Tengelmann beteiligt sich an youtailor

Die Mühlheimer Unternehmensgruppe Tengelmann hat das E-Commerce-Geschäft für sich entdeckt und baut diesen Bereich weiter aus: nach dem Einstieg bei brands4friends.de, zalando.de und babymarkt.de ist nun youtailor.de an der Reihe. Der Handelsriese beteiligt sich mit 10% an der Berliner Internet-Maßschneiderei und zählt damit jetzt zu den bedeutendsten Startup-Investoren in Deutschland.

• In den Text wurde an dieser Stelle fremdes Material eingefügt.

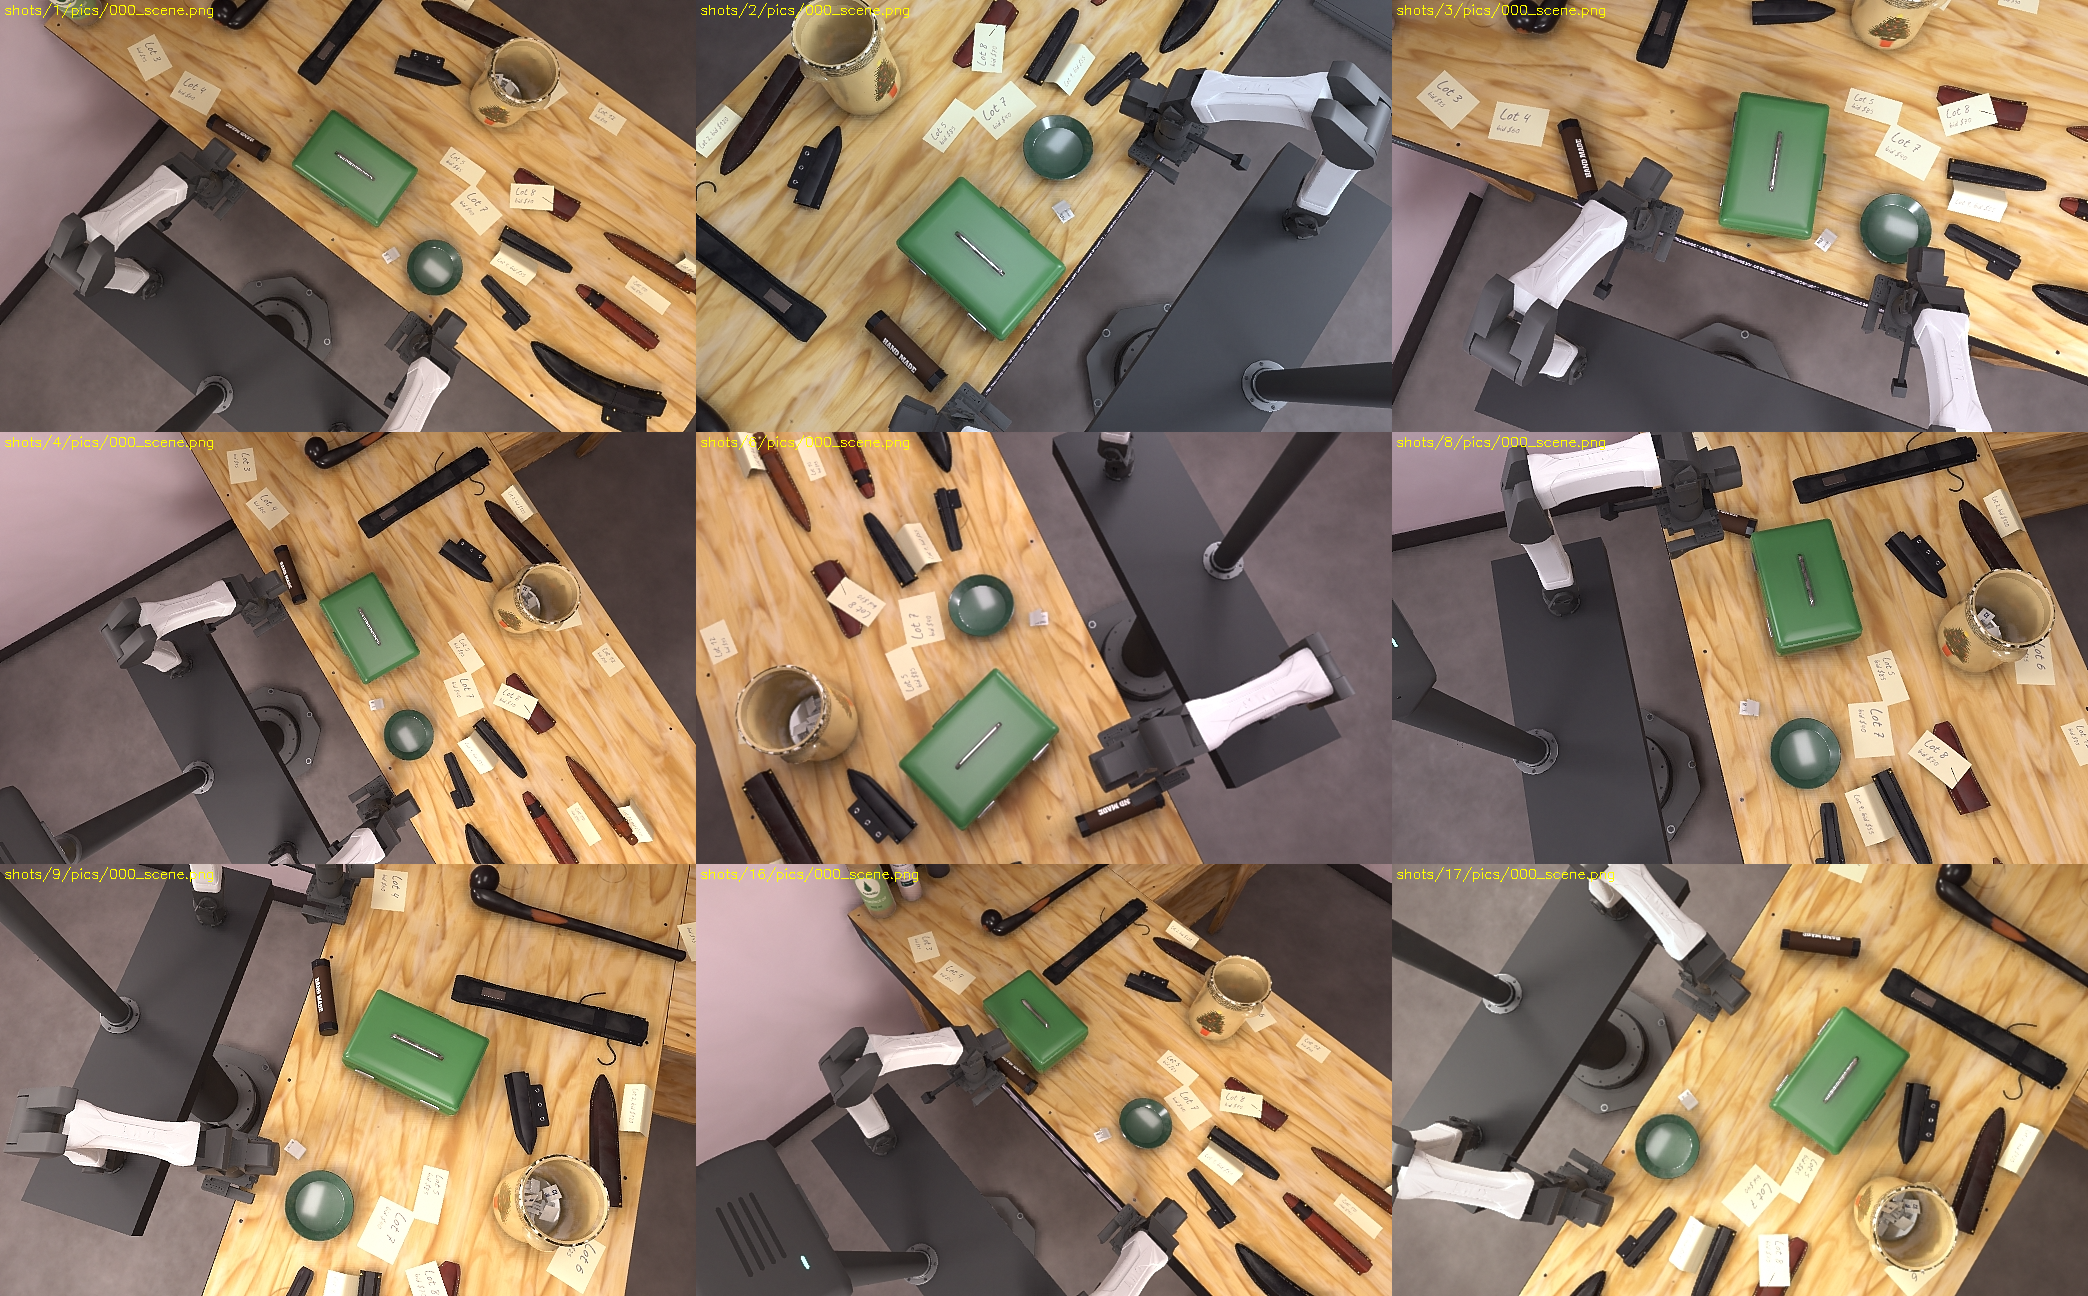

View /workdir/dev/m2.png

Die Mühlheimer Unternehmensgruppe Tengelmann hat das E-Commerce-Geschäft für sich entdeckt und baut diesen Bereich weiter aus: nach dem Einstieg bei brands4friends.de, zalando.de und babymarkt.de ist nun youtailor.de an der Reihe. Der Handelsriese beteiligt sich mit 10% an der Berliner Internet-Maßschneiderei und zählt damit jetzt zu den bedeutendsten Startup-Investoren in Deutschland.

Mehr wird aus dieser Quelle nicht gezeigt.